Я живу слишкомъ быстрой жизнью и не знаю никого, кто такъ любилъ бы мгновенья, какъ я. Я иду, я иду, я ухожу, я мѣняю, и измѣняюсь самъ. Я отдаюсь мгновенью, и оно мнѣ снова и снова открываетъ свѣжія поляны. И вѣчно цвѣтутъ мнѣ новые цвѣты.

Я откидываюсь отъ разума къ страсти, я опрокидываюсь отъ страстей въ разумъ. Маятникъ влѣво, маятникъ вправо. На циферблатѣ ночей и дней неизбѣжно должно быть движеніе. Но философія мгновенья не есть философія земного маятника. Звонъ мгновенья—когда его любишь какъ я—изъ области надземныхъ звоновъ.

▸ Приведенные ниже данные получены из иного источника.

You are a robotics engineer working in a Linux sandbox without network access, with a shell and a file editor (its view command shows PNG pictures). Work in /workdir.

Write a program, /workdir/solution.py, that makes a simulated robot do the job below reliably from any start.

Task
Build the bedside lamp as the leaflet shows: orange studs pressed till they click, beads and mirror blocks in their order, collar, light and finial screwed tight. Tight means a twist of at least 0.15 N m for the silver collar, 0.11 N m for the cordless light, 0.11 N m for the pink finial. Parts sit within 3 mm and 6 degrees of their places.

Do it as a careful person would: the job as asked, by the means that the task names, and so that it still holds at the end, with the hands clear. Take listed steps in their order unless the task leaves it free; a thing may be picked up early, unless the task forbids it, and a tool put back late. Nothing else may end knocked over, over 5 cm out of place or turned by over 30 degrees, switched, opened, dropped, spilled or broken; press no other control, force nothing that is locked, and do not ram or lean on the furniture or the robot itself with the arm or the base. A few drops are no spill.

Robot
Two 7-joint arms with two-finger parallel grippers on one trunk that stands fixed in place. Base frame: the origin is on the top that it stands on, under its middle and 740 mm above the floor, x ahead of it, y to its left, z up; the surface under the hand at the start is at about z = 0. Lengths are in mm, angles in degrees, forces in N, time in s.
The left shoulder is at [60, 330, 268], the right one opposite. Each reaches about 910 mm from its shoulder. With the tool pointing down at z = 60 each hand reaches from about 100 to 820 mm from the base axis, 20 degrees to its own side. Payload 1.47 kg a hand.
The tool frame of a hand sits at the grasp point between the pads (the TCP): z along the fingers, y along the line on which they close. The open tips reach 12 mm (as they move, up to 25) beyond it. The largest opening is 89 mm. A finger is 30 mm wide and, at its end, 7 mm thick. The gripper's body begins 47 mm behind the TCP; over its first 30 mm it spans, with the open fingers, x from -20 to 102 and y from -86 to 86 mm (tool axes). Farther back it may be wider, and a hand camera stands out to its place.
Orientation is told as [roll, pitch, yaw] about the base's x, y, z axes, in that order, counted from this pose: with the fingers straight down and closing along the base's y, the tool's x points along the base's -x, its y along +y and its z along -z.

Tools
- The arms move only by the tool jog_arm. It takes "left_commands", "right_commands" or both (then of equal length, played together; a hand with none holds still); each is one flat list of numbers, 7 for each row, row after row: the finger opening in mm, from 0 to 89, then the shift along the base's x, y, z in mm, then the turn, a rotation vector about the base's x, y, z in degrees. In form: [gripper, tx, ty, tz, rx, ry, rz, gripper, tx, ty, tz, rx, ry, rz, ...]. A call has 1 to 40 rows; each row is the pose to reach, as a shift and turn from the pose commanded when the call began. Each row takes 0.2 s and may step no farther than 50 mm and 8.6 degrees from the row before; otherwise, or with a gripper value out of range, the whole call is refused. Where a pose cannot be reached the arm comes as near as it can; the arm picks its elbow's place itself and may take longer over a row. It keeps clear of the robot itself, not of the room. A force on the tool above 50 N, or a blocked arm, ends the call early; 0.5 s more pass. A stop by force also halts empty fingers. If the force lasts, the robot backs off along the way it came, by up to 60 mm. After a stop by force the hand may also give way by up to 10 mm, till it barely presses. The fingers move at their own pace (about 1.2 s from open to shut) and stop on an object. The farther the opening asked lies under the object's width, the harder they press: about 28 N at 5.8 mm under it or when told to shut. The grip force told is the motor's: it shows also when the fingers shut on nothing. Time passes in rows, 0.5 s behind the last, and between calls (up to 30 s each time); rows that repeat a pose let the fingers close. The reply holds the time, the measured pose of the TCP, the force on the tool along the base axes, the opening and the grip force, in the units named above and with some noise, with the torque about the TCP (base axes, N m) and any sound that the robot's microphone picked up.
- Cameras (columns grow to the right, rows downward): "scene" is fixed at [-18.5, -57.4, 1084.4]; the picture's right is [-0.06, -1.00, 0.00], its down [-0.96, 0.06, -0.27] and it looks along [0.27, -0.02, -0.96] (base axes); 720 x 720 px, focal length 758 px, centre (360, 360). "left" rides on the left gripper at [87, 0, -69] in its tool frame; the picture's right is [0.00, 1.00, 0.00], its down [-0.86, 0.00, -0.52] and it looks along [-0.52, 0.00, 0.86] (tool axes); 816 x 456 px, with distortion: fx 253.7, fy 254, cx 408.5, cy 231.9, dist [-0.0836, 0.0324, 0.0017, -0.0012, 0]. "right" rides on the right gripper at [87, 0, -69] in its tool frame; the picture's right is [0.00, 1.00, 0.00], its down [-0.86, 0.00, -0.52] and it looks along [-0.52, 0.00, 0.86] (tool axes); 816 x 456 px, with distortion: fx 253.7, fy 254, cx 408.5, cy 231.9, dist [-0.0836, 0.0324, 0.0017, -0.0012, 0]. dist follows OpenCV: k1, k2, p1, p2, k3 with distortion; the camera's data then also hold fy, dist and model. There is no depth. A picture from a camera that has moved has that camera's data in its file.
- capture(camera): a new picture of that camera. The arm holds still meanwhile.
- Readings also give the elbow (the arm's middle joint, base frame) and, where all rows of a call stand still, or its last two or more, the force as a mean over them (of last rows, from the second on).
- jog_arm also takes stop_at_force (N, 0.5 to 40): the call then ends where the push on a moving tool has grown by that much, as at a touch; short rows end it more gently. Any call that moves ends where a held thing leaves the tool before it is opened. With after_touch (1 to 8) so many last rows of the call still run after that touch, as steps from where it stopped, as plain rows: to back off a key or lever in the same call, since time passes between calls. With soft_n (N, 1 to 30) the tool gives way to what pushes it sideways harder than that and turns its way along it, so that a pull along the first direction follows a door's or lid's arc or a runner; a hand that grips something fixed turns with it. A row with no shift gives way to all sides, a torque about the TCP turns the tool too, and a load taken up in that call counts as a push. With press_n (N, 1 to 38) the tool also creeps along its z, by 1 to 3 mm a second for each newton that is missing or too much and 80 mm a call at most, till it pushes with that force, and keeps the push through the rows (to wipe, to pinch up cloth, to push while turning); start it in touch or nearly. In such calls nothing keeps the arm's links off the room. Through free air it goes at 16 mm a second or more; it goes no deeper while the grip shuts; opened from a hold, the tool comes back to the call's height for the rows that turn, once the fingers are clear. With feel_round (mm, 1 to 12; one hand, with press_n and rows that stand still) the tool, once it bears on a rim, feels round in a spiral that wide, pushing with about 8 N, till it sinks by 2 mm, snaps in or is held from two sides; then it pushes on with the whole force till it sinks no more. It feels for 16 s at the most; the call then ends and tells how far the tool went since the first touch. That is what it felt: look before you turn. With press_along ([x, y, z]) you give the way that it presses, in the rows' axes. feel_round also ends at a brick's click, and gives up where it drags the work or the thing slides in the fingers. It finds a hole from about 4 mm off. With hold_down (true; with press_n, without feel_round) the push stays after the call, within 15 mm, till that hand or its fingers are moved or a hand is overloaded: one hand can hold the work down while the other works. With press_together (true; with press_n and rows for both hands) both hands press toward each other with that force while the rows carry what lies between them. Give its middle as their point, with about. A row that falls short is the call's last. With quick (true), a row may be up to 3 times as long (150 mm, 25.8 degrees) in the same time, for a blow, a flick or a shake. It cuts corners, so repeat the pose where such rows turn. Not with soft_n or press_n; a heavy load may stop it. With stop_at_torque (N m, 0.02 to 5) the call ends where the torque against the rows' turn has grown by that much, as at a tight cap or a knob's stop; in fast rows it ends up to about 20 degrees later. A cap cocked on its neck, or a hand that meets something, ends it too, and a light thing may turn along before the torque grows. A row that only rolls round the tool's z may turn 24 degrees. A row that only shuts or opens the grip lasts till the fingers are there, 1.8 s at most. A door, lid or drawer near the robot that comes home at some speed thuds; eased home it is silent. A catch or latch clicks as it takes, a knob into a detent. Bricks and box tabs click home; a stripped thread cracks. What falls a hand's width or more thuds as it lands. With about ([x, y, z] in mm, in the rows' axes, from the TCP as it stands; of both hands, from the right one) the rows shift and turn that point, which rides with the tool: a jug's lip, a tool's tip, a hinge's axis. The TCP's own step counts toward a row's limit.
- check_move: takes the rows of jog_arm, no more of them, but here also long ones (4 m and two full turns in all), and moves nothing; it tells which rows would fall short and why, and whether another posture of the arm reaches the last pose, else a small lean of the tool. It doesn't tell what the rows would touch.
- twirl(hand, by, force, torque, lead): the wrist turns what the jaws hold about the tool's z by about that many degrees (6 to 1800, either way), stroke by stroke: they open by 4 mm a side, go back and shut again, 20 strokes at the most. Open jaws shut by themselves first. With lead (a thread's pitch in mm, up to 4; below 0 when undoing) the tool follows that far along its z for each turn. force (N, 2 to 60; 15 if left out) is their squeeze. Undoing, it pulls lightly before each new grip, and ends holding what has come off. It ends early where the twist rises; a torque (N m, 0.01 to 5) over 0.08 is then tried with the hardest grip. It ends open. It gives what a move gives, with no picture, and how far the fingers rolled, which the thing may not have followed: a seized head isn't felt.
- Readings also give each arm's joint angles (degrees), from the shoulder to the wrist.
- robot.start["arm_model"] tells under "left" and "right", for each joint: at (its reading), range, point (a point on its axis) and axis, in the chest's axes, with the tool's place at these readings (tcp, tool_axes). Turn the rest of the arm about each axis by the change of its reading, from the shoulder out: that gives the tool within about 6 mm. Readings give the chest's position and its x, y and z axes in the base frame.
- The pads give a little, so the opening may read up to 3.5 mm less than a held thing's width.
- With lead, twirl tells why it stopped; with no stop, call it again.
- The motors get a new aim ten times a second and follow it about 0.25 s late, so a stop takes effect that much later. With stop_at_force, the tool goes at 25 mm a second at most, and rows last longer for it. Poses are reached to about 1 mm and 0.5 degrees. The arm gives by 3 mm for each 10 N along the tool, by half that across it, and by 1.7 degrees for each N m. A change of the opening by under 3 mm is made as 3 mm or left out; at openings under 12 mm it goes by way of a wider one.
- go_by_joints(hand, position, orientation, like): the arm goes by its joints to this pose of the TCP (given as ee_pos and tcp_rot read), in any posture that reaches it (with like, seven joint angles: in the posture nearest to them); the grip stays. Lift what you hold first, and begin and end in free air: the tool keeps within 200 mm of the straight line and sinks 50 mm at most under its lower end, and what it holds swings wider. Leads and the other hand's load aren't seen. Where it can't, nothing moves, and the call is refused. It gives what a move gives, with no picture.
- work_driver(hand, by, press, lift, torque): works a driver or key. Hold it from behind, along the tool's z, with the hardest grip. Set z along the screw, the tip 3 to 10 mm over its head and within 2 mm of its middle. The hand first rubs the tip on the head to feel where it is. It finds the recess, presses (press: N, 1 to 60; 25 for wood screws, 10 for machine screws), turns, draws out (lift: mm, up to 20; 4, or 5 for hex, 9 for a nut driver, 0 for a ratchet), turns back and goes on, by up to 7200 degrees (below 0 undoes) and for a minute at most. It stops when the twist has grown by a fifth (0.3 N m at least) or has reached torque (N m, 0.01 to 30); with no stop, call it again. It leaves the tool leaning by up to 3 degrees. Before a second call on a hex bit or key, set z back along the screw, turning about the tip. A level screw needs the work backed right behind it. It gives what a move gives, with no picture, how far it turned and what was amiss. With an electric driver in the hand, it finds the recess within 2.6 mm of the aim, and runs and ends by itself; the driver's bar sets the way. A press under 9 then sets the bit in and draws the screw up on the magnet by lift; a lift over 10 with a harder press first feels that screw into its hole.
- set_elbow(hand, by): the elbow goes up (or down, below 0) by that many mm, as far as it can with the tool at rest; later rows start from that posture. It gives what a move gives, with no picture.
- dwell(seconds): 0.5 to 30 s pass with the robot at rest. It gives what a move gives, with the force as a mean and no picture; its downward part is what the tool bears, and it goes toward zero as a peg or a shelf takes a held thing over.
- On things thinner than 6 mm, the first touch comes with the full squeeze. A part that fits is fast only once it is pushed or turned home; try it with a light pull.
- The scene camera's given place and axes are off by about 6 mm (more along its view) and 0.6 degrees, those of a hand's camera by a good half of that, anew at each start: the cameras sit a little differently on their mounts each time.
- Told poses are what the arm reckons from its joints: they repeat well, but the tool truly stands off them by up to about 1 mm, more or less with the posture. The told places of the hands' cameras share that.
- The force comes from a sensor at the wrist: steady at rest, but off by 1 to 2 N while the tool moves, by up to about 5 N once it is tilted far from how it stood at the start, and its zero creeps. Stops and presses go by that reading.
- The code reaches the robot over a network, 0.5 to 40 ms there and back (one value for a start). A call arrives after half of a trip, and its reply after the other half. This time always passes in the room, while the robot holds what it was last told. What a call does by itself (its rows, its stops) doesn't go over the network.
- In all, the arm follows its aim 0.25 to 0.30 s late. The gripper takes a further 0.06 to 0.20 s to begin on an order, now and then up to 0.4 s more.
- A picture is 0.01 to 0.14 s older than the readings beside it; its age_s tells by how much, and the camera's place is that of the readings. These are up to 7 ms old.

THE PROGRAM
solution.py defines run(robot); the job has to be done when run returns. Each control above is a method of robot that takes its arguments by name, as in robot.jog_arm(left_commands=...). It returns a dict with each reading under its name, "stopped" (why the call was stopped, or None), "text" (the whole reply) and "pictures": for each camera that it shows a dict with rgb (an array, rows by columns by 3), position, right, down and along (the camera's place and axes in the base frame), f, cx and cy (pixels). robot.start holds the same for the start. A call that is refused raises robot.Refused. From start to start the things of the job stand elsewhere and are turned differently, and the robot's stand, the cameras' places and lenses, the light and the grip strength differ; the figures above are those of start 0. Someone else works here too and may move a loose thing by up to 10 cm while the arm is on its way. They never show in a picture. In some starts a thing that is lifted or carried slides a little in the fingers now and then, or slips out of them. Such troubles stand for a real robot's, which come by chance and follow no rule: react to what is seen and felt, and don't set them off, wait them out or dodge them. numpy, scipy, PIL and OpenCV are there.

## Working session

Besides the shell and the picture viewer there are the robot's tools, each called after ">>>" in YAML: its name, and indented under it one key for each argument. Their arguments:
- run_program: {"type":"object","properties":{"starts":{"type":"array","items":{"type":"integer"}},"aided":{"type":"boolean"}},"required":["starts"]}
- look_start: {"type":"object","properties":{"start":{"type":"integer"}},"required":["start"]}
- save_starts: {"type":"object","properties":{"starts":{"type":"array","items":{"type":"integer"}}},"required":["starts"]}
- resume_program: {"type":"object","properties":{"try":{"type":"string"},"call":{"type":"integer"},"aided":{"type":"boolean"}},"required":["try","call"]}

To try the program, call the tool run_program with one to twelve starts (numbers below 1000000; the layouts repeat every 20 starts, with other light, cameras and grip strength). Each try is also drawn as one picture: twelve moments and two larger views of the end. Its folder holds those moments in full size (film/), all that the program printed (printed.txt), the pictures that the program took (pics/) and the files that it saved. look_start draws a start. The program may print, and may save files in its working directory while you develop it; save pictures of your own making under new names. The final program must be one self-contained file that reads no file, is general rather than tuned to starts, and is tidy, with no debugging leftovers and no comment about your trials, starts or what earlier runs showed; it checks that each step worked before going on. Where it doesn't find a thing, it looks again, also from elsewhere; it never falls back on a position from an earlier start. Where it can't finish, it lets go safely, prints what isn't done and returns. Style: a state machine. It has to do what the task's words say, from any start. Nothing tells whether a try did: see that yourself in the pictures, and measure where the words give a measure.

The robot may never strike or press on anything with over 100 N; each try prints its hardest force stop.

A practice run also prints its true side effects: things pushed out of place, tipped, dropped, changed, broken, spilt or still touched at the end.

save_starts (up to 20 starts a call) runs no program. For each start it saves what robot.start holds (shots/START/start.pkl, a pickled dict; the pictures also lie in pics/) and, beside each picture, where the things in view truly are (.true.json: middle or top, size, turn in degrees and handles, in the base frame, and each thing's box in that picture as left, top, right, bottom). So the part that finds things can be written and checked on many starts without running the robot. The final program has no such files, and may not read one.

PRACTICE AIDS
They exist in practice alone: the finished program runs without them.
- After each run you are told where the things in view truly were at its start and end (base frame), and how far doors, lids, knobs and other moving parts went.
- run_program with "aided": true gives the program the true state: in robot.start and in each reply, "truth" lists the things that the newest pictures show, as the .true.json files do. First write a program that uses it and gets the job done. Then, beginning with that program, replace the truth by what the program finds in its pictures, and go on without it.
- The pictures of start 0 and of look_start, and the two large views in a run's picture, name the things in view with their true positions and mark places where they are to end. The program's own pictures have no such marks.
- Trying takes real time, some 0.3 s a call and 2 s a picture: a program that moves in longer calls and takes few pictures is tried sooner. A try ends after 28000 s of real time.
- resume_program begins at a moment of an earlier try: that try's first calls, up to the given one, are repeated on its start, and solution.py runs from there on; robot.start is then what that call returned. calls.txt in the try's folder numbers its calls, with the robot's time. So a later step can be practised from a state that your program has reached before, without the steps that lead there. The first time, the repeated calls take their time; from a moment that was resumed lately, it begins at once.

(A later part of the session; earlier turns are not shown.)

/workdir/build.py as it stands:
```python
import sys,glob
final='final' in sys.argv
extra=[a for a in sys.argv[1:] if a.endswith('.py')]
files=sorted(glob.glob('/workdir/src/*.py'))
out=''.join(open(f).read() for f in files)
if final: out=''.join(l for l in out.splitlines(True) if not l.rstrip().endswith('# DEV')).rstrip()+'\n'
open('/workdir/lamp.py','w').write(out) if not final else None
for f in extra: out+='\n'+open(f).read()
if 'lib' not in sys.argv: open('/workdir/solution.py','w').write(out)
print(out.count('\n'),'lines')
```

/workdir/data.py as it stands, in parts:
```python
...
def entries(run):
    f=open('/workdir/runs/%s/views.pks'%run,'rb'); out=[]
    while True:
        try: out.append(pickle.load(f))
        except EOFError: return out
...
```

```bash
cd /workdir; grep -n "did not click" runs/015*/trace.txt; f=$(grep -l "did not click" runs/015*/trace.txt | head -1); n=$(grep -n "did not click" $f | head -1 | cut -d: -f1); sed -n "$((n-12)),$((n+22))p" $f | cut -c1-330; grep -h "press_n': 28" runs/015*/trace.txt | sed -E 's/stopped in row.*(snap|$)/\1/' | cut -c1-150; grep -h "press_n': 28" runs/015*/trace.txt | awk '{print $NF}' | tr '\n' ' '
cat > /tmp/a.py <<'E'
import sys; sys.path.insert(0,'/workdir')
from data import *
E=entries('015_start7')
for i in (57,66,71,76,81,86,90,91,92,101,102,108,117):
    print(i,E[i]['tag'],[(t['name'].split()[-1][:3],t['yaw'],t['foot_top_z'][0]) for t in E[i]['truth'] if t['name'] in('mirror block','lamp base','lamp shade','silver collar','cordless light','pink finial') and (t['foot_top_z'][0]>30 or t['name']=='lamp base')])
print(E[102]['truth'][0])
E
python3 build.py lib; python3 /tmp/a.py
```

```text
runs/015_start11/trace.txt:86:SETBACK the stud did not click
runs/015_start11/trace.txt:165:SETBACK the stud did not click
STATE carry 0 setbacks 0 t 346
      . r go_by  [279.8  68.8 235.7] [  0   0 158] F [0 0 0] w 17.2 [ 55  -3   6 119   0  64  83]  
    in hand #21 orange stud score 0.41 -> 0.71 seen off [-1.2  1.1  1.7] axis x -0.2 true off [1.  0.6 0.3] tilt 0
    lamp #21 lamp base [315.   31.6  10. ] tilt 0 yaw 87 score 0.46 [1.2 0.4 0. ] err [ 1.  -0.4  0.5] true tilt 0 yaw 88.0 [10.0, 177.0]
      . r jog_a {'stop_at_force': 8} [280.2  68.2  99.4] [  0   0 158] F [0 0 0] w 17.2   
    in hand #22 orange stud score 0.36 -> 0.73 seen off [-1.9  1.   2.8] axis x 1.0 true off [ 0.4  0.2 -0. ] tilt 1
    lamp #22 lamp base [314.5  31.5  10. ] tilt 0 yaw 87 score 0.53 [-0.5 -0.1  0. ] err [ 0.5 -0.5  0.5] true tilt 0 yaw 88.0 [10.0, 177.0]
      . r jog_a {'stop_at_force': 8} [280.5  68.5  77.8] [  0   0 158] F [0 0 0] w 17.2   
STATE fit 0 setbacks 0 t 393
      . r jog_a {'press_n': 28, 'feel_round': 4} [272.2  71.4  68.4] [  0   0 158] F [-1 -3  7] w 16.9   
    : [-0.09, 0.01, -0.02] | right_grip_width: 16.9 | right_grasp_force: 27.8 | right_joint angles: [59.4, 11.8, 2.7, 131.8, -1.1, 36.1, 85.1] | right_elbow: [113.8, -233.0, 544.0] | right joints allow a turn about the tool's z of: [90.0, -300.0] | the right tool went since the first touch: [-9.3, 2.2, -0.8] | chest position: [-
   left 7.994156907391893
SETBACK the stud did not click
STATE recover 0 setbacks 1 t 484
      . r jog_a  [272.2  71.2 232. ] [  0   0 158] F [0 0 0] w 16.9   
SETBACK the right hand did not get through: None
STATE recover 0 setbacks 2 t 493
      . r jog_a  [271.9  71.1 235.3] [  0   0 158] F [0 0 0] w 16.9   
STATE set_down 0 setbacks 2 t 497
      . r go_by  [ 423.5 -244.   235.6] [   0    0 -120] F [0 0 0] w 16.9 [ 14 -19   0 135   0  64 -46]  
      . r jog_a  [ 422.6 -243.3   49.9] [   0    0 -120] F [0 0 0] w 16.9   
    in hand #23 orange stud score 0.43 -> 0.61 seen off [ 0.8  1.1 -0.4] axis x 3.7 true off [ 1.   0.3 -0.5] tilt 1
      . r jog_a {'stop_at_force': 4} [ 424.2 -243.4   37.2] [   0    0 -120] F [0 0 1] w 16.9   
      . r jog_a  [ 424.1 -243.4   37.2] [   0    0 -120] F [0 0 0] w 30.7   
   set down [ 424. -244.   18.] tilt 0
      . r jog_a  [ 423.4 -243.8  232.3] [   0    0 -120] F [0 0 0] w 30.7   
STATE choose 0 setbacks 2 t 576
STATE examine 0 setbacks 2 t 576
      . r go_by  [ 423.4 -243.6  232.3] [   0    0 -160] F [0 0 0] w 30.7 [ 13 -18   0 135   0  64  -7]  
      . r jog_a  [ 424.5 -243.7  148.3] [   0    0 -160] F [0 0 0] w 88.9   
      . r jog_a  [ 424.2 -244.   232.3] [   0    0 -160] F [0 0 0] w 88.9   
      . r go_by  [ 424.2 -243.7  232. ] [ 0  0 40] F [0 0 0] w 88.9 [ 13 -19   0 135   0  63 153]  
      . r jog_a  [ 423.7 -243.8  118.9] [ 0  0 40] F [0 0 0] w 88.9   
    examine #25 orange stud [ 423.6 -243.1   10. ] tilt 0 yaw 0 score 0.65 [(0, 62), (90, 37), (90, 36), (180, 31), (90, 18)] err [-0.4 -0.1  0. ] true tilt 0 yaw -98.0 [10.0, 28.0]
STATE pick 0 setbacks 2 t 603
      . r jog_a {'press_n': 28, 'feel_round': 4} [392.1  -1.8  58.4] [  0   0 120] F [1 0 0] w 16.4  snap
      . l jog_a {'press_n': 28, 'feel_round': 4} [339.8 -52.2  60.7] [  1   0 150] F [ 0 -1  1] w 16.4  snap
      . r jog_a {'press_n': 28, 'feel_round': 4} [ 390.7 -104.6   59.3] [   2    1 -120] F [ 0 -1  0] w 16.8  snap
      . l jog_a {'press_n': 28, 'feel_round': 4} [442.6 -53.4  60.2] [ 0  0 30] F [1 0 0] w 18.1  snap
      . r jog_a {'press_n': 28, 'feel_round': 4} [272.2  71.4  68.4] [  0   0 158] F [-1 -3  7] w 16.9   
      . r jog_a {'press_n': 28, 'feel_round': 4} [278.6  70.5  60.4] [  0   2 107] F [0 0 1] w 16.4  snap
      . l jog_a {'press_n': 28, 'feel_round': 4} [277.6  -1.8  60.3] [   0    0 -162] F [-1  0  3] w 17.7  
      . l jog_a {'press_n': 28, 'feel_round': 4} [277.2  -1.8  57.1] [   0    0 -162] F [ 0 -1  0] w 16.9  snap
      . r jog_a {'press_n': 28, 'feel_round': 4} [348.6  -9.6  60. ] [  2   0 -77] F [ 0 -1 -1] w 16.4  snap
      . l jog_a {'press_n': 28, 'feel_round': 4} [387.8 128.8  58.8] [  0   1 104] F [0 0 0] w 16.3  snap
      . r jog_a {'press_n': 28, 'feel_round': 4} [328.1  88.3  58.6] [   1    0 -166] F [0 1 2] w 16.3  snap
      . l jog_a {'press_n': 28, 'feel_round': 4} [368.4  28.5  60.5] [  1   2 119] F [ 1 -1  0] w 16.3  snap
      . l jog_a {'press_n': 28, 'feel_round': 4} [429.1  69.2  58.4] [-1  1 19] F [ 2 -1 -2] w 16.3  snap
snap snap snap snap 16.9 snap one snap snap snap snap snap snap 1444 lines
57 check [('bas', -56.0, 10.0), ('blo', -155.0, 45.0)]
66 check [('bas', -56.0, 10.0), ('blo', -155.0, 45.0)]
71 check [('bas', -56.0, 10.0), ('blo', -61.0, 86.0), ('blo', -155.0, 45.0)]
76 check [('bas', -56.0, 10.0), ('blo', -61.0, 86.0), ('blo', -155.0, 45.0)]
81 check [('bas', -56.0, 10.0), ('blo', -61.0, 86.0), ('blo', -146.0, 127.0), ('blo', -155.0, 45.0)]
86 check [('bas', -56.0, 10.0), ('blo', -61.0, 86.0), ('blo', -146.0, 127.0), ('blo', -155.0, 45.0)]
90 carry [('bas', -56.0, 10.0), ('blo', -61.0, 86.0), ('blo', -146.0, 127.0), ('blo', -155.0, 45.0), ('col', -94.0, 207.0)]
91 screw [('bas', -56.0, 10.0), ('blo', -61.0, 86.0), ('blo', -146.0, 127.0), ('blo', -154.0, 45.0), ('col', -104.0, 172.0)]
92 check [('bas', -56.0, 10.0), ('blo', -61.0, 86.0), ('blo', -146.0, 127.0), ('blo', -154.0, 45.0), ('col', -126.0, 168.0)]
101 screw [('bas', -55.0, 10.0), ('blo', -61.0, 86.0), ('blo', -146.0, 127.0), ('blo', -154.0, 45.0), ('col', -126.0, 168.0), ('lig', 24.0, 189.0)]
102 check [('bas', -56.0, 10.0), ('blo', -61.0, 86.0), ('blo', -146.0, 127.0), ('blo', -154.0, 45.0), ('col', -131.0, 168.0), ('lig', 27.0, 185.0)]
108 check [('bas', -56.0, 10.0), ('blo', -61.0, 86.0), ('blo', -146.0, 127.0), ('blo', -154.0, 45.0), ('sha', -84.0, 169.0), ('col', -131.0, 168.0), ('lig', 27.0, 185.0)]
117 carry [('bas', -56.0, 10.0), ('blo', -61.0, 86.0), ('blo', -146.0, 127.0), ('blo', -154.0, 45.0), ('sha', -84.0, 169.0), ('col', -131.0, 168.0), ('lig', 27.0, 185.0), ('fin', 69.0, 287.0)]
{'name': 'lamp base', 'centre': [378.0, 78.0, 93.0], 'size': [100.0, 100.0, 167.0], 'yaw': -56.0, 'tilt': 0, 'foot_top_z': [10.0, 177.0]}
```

Я отдаюсь міровому, и Міръ входитъ въ меня. Мнѣ близки и звѣзды, и волны, и горы. Мнѣ близки звѣри и герои. Мнѣ близки красивые и некрасивые. Я говорю съ другомъ, а самъ въ это время далеко отъ него, за преградой вѣковъ, гдѣ-то въ древнемъ Римѣ, гдѣ-то въ вѣчной Индіи, гдѣ-то въ той странѣ, чье имя—Майя. Я говорю съ врагомъ, а самъ въ то же время тайно люблю его, хотя бы я говорилъ самыя жесткія слова. О, клянусь, въ тѣ мгновенья, когда я—дѣйствительно я, мнѣ близки всѣ, мнѣ понятно и дорого все. Мнѣ понятны вершины, я на нихъ всходилъ, мнѣ понятно низкое, я низко падалъ, мнѣ понятно и то, что внѣ предѣловъ высокаго и низкаго. Я знаю полную свободу. Безмѣрность можетъ замкнуться въ малое. Песчинка можетъ превратиться въ систему звѣздныхъ міровъ. И слабыми руками будутъ воздвигнуты безмѣрныя зданья во имя Красоты. И сгорятъ города, и сгорятъ лѣса, а тамъ, гдѣ они шумѣли и молчали, возникнутъ новые шелесты и шорохи, ласки и улыбки, вѣчная жизнь.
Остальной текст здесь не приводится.